John, you may be tired of reading books, but it's all different story
when it comes to writing :) Let me address the core of our disagreement:

> I say it IS worthwhile to strive for a superb surface and figure on a
large mirror, and to mount it as well as you can. It is possible to buy
or make a large mirror with a Strehl in the high 90's. It is very
desirable to own one of these mirrors. Because you can see the
difference. We should address those problems you mentioned and minimize
them, as you said. But I think that we can !
 achieve a final wavefront error much better than 80%, and I'm sure we
are achieving well over 90%. <

There is no reason not to strive for a superb mirror and cell. My point
was that after the error has been reduced to a certain (very low ) level,
there is no practical gains from investing into further error reduction. 

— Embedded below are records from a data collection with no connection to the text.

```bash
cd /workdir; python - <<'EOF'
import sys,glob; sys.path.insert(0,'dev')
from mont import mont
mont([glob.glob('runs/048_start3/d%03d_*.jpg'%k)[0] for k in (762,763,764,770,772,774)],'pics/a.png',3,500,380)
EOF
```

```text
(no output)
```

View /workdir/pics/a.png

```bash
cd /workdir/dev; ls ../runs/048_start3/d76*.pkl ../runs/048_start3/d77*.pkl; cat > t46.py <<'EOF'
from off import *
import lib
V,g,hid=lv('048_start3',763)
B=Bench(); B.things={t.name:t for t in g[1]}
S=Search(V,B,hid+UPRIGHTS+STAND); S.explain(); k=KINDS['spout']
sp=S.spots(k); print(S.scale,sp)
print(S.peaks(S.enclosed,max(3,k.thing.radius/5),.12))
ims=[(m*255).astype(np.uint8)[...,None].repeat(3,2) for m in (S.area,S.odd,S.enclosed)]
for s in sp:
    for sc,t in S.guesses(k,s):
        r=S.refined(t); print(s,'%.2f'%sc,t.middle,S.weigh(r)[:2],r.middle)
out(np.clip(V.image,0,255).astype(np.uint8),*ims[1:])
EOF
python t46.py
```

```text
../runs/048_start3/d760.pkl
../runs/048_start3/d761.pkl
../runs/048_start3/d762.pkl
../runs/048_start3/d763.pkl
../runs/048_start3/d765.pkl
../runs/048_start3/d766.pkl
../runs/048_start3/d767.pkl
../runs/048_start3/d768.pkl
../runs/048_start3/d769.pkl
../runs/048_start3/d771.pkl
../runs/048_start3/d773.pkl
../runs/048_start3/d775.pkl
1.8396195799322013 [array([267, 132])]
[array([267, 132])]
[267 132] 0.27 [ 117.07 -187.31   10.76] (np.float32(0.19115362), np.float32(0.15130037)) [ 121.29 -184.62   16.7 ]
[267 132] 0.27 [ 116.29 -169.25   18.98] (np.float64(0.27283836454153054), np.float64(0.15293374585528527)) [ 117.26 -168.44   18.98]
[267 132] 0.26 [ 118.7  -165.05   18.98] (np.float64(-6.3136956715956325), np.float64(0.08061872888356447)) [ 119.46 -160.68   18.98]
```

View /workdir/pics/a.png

Seems that your final error figure for a large telescope is something you
wish for, rather than something you arrive to by the means of any sort of
analytical consideration. It is easy to get an idea what is an expected
level for the total error in a larger telescope.
The simplest way is to use square root of the sum of all the errors
squared. Although not quite exact, it is good for the illustration. The
following are some of the common error sources, with errors quantified in
rather optimistic manner for ~20" f/4.5 amateur reflector.

Primary 1/25 wave RMS wavefront, flat 1/25 wave RMS, pinching 1/30 wave
RMS, thermal 1/20 wave RMS, miscollimation 1/20 wave RMS and 1/13 wave
RMS seeing.
Cumulative error from these sources comes to ~1/8 wave RMS ( 1/2.4 wave
spherical aberration level), resulting in 0.55 Strehl. Add a couple of
degradation factors: for 17% c.obstruction (0.94), cell induced error
(0.97 for both, primary and flat) and scattering on the coatings (0.98,
although can be significantly more for older or improperly applied
coatings), and we arrive at the final Strehl of ~0.50. 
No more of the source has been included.